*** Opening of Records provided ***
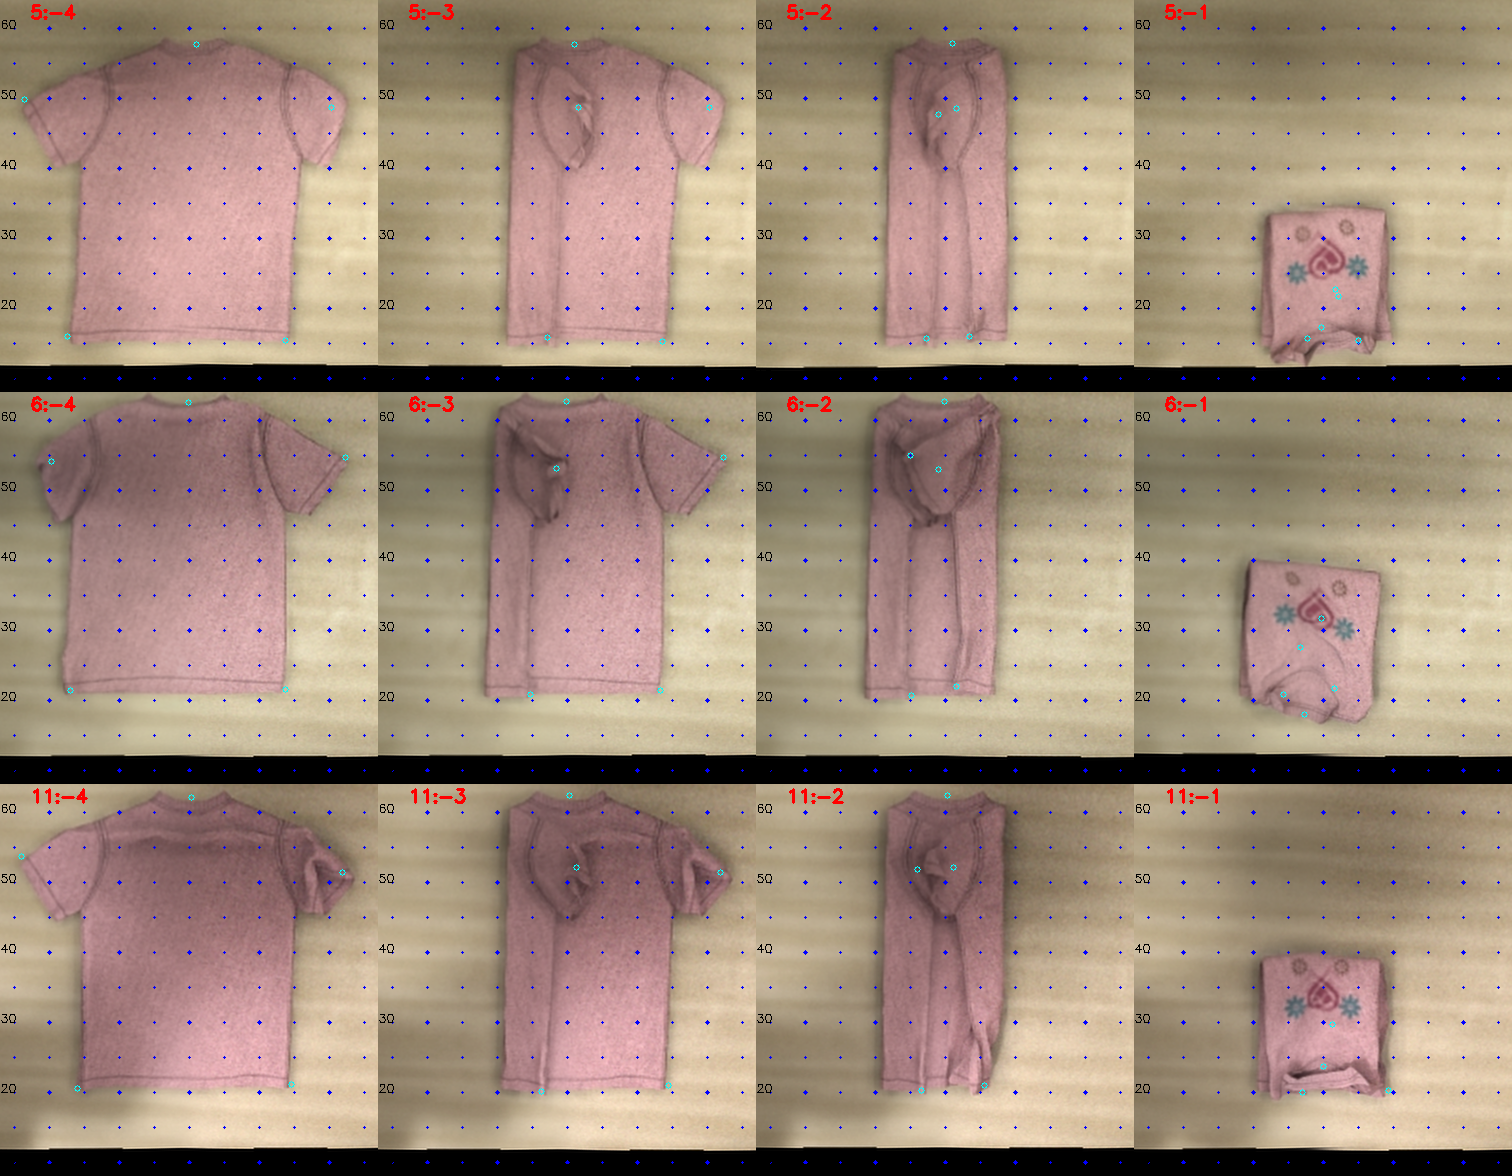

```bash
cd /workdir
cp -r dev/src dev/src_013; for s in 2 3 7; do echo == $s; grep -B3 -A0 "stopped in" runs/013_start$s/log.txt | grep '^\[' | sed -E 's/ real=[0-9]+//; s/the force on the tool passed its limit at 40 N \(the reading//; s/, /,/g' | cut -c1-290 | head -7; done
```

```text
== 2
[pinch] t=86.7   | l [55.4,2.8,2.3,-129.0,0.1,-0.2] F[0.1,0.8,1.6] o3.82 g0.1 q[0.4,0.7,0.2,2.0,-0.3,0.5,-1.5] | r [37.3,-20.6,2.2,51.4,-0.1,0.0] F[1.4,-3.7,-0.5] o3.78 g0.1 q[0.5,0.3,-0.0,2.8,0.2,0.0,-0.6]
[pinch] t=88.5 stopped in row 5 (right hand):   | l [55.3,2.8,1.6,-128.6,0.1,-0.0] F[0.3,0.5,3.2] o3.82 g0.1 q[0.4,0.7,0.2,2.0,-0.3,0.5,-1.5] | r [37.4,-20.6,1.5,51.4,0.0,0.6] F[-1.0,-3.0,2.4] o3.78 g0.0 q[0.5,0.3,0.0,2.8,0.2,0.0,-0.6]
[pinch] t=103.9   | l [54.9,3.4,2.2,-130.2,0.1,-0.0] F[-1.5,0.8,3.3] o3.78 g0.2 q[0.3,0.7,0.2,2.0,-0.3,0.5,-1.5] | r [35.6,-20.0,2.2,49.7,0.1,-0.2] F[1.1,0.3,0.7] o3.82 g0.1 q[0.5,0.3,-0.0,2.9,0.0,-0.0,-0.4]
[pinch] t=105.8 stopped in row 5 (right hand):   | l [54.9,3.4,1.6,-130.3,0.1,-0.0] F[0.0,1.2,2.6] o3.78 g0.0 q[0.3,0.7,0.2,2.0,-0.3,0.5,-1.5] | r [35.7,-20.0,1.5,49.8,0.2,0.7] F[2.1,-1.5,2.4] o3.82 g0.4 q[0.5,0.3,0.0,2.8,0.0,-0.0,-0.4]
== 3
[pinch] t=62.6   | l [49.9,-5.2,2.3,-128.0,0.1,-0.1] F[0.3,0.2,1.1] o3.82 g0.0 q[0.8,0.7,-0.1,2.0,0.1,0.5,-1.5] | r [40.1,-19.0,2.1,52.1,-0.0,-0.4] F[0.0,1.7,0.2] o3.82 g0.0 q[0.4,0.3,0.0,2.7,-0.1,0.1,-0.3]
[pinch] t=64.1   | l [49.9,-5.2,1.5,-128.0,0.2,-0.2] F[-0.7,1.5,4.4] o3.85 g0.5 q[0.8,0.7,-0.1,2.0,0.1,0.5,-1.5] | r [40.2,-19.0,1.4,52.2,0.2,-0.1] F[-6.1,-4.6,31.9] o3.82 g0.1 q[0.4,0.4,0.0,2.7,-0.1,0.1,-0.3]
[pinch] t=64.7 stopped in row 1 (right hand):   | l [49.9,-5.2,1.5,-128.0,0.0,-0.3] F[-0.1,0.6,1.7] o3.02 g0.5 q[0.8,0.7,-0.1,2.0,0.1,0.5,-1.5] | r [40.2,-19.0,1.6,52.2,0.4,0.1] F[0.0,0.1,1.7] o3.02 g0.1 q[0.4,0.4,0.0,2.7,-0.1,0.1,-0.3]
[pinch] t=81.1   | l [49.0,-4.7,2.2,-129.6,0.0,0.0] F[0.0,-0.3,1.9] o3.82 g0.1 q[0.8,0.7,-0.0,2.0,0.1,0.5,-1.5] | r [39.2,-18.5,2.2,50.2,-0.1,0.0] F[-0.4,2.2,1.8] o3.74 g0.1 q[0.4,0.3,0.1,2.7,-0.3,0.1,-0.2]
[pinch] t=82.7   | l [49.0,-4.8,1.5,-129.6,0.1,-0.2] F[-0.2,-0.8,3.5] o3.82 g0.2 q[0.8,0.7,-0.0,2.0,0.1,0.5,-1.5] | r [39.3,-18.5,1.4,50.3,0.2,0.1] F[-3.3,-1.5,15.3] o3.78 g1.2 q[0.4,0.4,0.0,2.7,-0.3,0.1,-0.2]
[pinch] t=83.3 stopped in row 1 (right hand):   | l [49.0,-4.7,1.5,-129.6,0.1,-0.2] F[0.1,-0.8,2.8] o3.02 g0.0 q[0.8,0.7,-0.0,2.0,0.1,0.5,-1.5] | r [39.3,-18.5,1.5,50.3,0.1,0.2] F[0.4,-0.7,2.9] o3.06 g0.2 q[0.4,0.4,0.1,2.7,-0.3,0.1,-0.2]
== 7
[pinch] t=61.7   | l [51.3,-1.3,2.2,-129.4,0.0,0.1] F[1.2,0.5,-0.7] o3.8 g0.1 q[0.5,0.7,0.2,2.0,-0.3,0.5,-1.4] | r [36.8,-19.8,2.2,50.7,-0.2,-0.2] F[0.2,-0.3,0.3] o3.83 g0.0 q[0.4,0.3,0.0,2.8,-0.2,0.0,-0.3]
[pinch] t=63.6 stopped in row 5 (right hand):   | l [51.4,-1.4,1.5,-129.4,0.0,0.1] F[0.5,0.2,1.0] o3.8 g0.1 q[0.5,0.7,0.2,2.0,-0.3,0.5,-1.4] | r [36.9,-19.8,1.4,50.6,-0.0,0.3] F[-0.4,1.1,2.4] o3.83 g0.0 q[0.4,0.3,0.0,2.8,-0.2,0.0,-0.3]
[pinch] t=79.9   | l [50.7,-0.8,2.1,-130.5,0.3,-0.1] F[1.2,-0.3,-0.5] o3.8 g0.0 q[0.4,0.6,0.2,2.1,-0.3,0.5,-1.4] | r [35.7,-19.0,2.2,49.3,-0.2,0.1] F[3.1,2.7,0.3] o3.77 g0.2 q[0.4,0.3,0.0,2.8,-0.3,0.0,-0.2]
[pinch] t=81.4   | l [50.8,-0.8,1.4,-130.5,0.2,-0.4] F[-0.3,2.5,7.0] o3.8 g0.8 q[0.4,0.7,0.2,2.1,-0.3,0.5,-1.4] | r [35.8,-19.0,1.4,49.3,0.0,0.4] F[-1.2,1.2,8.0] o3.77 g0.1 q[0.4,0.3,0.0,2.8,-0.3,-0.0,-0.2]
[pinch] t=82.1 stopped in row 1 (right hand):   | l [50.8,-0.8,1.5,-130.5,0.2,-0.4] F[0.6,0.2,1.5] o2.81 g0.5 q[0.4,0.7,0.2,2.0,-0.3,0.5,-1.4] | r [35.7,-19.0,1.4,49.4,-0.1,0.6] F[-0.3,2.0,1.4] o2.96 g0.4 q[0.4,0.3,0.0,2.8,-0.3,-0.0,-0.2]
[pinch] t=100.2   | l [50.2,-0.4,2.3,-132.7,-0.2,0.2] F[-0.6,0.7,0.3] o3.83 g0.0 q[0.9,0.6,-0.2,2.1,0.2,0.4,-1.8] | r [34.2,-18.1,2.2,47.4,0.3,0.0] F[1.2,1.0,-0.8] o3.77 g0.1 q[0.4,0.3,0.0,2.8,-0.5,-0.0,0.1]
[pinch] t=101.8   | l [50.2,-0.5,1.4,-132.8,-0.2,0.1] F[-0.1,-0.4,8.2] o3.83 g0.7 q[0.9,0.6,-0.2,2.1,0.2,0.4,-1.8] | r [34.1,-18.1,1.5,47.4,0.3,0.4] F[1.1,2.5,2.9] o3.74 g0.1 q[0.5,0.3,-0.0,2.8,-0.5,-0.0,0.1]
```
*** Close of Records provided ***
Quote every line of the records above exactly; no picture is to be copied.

```bash
cd /workdir
cp -r dev/src dev/src_013; for s in 2 3 7; do echo == $s; grep -B3 -A0 "stopped in" runs/013_start$s/log.txt | grep '^\[' | sed -E 's/ real=[0-9]+//; s/the force on the tool passed its limit at 40 N \(the reading//; s/, /,/g' | cut -c1-290 | head -7; done
```

```text
== 2
[pinch] t=86.7   | l [55.4,2.8,2.3,-129.0,0.1,-0.2] F[0.1,0.8,1.6] o3.82 g0.1 q[0.4,0.7,0.2,2.0,-0.3,0.5,-1.5] | r [37.3,-20.6,2.2,51.4,-0.1,0.0] F[1.4,-3.7,-0.5] o3.78 g0.1 q[0.5,0.3,-0.0,2.8,0.2,0.0,-0.6]
[pinch] t=88.5 stopped in row 5 (right hand):   | l [55.3,2.8,1.6,-128.6,0.1,-0.0] F[0.3,0.5,3.2] o3.82 g0.1 q[0.4,0.7,0.2,2.0,-0.3,0.5,-1.5] | r [37.4,-20.6,1.5,51.4,0.0,0.6] F[-1.0,-3.0,2.4] o3.78 g0.0 q[0.5,0.3,0.0,2.8,0.2,0.0,-0.6]
[pinch] t=103.9   | l [54.9,3.4,2.2,-130.2,0.1,-0.0] F[-1.5,0.8,3.3] o3.78 g0.2 q[0.3,0.7,0.2,2.0,-0.3,0.5,-1.5] | r [35.6,-20.0,2.2,49.7,0.1,-0.2] F[1.1,0.3,0.7] o3.82 g0.1 q[0.5,0.3,-0.0,2.9,0.0,-0.0,-0.4]
[pinch] t=105.8 stopped in row 5 (right hand):   | l [54.9,3.4,1.6,-130.3,0.1,-0.0] F[0.0,1.2,2.6] o3.78 g0.0 q[0.3,0.7,0.2,2.0,-0.3,0.5,-1.5] | r [35.7,-20.0,1.5,49.8,0.2,0.7] F[2.1,-1.5,2.4] o3.82 g0.4 q[0.5,0.3,0.0,2.8,0.0,-0.0,-0.4]
== 3
[pinch] t=62.6   | l [49.9,-5.2,2.3,-128.0,0.1,-0.1] F[0.3,0.2,1.1] o3.82 g0.0 q[0.8,0.7,-0.1,2.0,0.1,0.5,-1.5] | r [40.1,-19.0,2.1,52.1,-0.0,-0.4] F[0.0,1.7,0.2] o3.82 g0.0 q[0.4,0.3,0.0,2.7,-0.1,0.1,-0.3]
[pinch] t=64.1   | l [49.9,-5.2,1.5,-128.0,0.2,-0.2] F[-0.7,1.5,4.4] o3.85 g0.5 q[0.8,0.7,-0.1,2.0,0.1,0.5,-1.5] | r [40.2,-19.0,1.4,52.2,0.2,-0.1] F[-6.1,-4.6,31.9] o3.82 g0.1 q[0.4,0.4,0.0,2.7,-0.1,0.1,-0.3]
[pinch] t=64.7 stopped in row 1 (right hand):   | l [49.9,-5.2,1.5,-128.0,0.0,-0.3] F[-0.1,0.6,1.7] o3.02 g0.5 q[0.8,0.7,-0.1,2.0,0.1,0.5,-1.5] | r [40.2,-19.0,1.6,52.2,0.4,0.1] F[0.0,0.1,1.7] o3.02 g0.1 q[0.4,0.4,0.0,2.7,-0.1,0.1,-0.3]
[pinch] t=81.1   | l [49.0,-4.7,2.2,-129.6,0.0,0.0] F[0.0,-0.3,1.9] o3.82 g0.1 q[0.8,0.7,-0.0,2.0,0.1,0.5,-1.5] | r [39.2,-18.5,2.2,50.2,-0.1,0.0] F[-0.4,2.2,1.8] o3.74 g0.1 q[0.4,0.3,0.1,2.7,-0.3,0.1,-0.2]
[pinch] t=82.7   | l [49.0,-4.8,1.5,-129.6,0.1,-0.2] F[-0.2,-0.8,3.5] o3.82 g0.2 q[0.8,0.7,-0.0,2.0,0.1,0.5,-1.5] | r [39.3,-18.5,1.4,50.3,0.2,0.1] F[-3.3,-1.5,15.3] o3.78 g1.2 q[0.4,0.4,0.0,2.7,-0.3,0.1,-0.2]
[pinch] t=83.3 stopped in row 1 (right hand):   | l [49.0,-4.7,1.5,-129.6,0.1,-0.2] F[0.1,-0.8,2.8] o3.02 g0.0 q[0.8,0.7,-0.0,2.0,0.1,0.5,-1.5] | r [39.3,-18.5,1.5,50.3,0.1,0.2] F[0.4,-0.7,2.9] o3.06 g0.2 q[0.4,0.4,0.1,2.7,-0.3,0.1,-0.2]
== 7
[pinch] t=61.7   | l [51.3,-1.3,2.2,-129.4,0.0,0.1] F[1.2,0.5,-0.7] o3.8 g0.1 q[0.5,0.7,0.2,2.0,-0.3,0.5,-1.4] | r [36.8,-19.8,2.2,50.7,-0.2,-0.2] F[0.2,-0.3,0.3] o3.83 g0.0 q[0.4,0.3,0.0,2.8,-0.2,0.0,-0.3]
[pinch] t=63.6 stopped in row 5 (right hand):   | l [51.4,-1.4,1.5,-129.4,0.0,0.1] F[0.5,0.2,1.0] o3.8 g0.1 q[0.5,0.7,0.2,2.0,-0.3,0.5,-1.4] | r [36.9,-19.8,1.4,50.6,-0.0,0.3] F[-0.4,1.1,2.4] o3.83 g0.0 q[0.4,0.3,0.0,2.8,-0.2,0.0,-0.3]
[pinch] t=79.9   | l [50.7,-0.8,2.1,-130.5,0.3,-0.1] F[1.2,-0.3,-0.5] o3.8 g0.0 q[0.4,0.6,0.2,2.1,-0.3,0.5,-1.4] | r [35.7,-19.0,2.2,49.3,-0.2,0.1] F[3.1,2.7,0.3] o3.77 g0.2 q[0.4,0.3,0.0,2.8,-0.3,0.0,-0.2]
[pinch] t=81.4   | l [50.8,-0.8,1.4,-130.5,0.2,-0.4] F[-0.3,2.5,7.0] o3.8 g0.8 q[0.4,0.7,0.2,2.1,-0.3,0.5,-1.4] | r [35.8,-19.0,1.4,49.3,0.0,0.4] F[-1.2,1.2,8.0] o3.77 g0.1 q[0.4,0.3,0.0,2.8,-0.3,-0.0,-0.2]
[pinch] t=82.1 stopped in row 1 (right hand):   | l [50.8,-0.8,1.5,-130.5,0.2,-0.4] F[0.6,0.2,1.5] o2.81 g0.5 q[0.4,0.7,0.2,2.0,-0.3,0.5,-1.4] | r [35.7,-19.0,1.4,49.4,-0.1,0.6] F[-0.3,2.0,1.4] o2.96 g0.4 q[0.4,0.3,0.0,2.8,-0.3,-0.0,-0.2]
[pinch] t=100.2   | l [50.2,-0.4,2.3,-132.7,-0.2,0.2] F[-0.6,0.7,0.3] o3.83 g0.0 q[0.9,0.6,-0.2,2.1,0.2,0.4,-1.8] | r [34.2,-18.1,2.2,47.4,0.3,0.0] F[1.2,1.0,-0.8] o3.77 g0.1 q[0.4,0.3,0.0,2.8,-0.5,-0.0,0.1]
[pinch] t=101.8   | l [50.2,-0.5,1.4,-132.8,-0.2,0.1] F[-0.1,-0.4,8.2] o3.83 g0.7 q[0.9,0.6,-0.2,2.1,0.2,0.4,-1.8] | r [34.1,-18.1,1.5,47.4,0.3,0.4] F[1.1,2.5,2.9] o3.74 g0.1 q[0.5,0.3,-0.0,2.8,-0.5,-0.0,0.1]
```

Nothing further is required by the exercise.